一方、今年新たにランキングに加わったのは8人で、中国の生成AIスタートアップ、DeepSeek創業者の梁文鋒氏(資産総額115億米ドルで34位)などが含まれています。ランキングから外れたのは14人で、過去にトップとなったこともある中国大手コングロマリット、大連万達集団を創業した王健林会長などが含まれています。
胡潤百富榜でもトップは農夫山泉の会長
10月下旬に発表された胡潤百富榜の25年版をみてみると、福布斯富豪榜と同様に農夫山泉の鐘センセン会長が首位となっています。上位100人をランキングにした福布斯富豪榜とは異なり、胡潤百富榜は資産総額50億元以上の人をランキングしたものであるため、25年のランクイン者数は計1434人、資産総額は合計で30兆元近くに上り、前年から42%増加。資産総額が1000億元を超えたのは41人、米ドルで10億を超えたビリオネアは1000人超に上っています。

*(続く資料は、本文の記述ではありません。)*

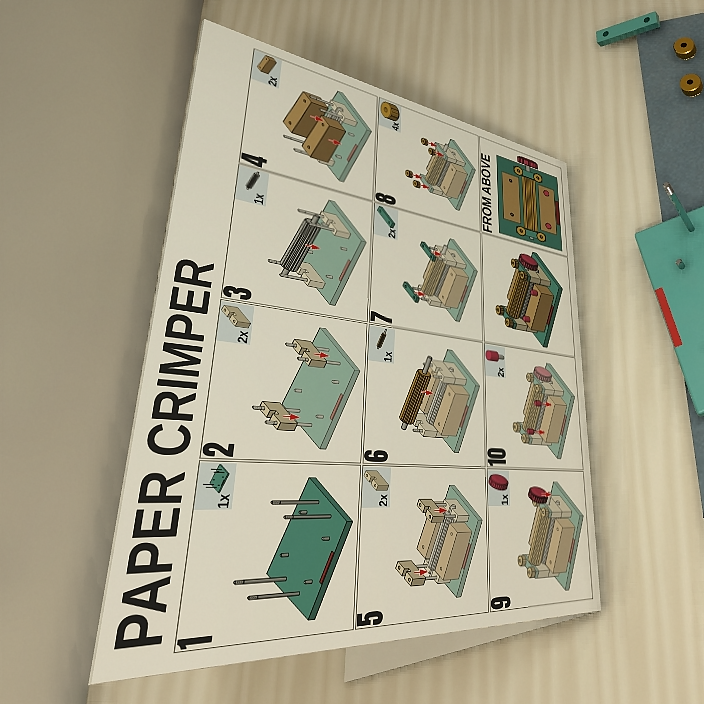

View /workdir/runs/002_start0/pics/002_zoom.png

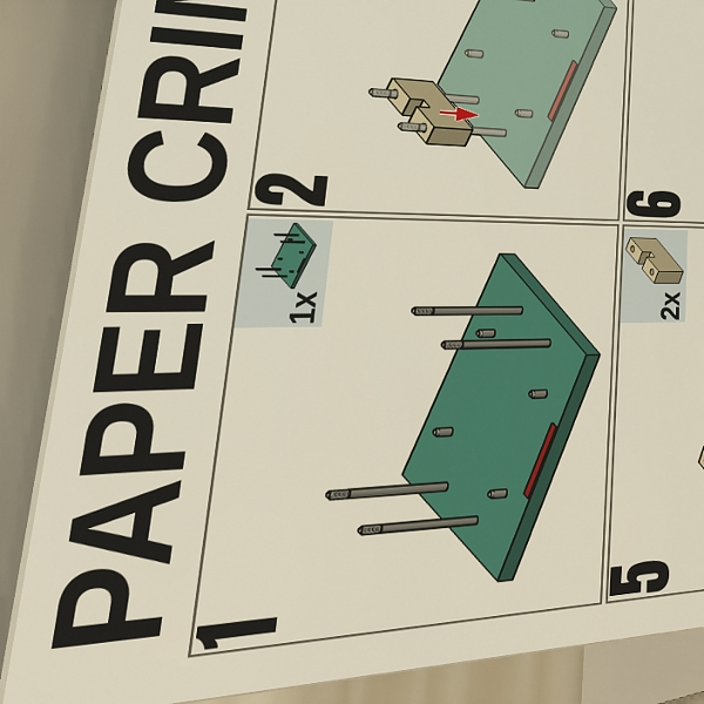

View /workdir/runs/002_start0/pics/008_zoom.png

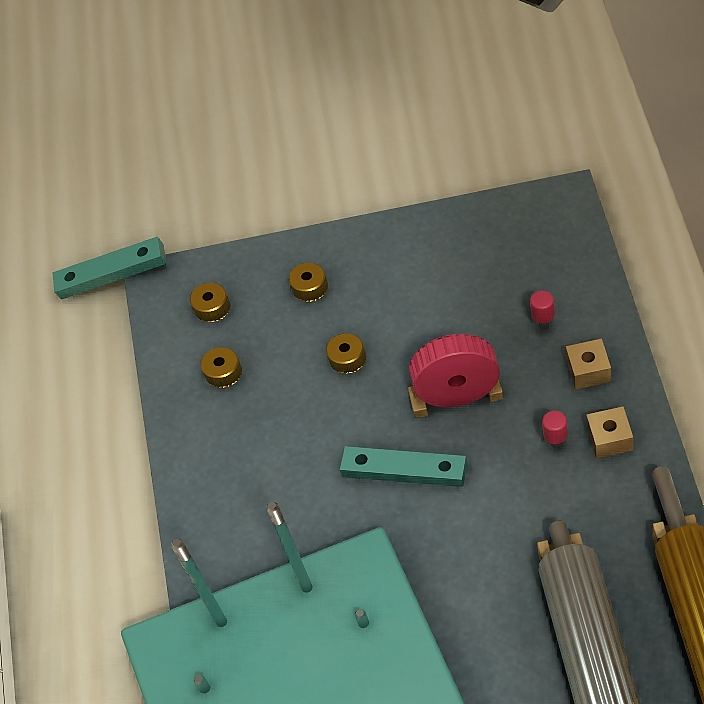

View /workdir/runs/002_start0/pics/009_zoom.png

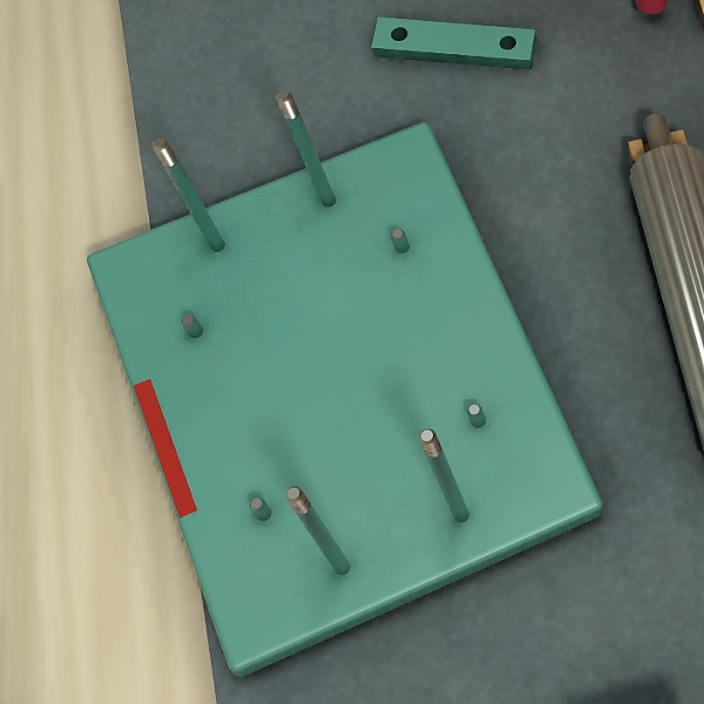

一方、13位にランクイン(前年は16位)した世界最大の暗号通貨取引所であるBinance(バイナンス)創設者の趙長鵬氏は、胡潤百富榜で資産総額が1900億元と前年から41%増えたとされていますが、趙氏はSNSでランキングは「でたらめだ」と不満を表明。資産総額は概ね100で割った数値が妥当と明らかにしています。
中国ではこの手のランキングに名前が載った途端、税務調査などが厳しくなることもあると言われており、胡潤百富榜を巡っては、悪意をもって資産総額を釣り上げ、注目度を高めた後、金銭と引き換えにランキングからの除外が提案されるとのうわさもあり、趙氏の投稿を支持する人も多くいるようです。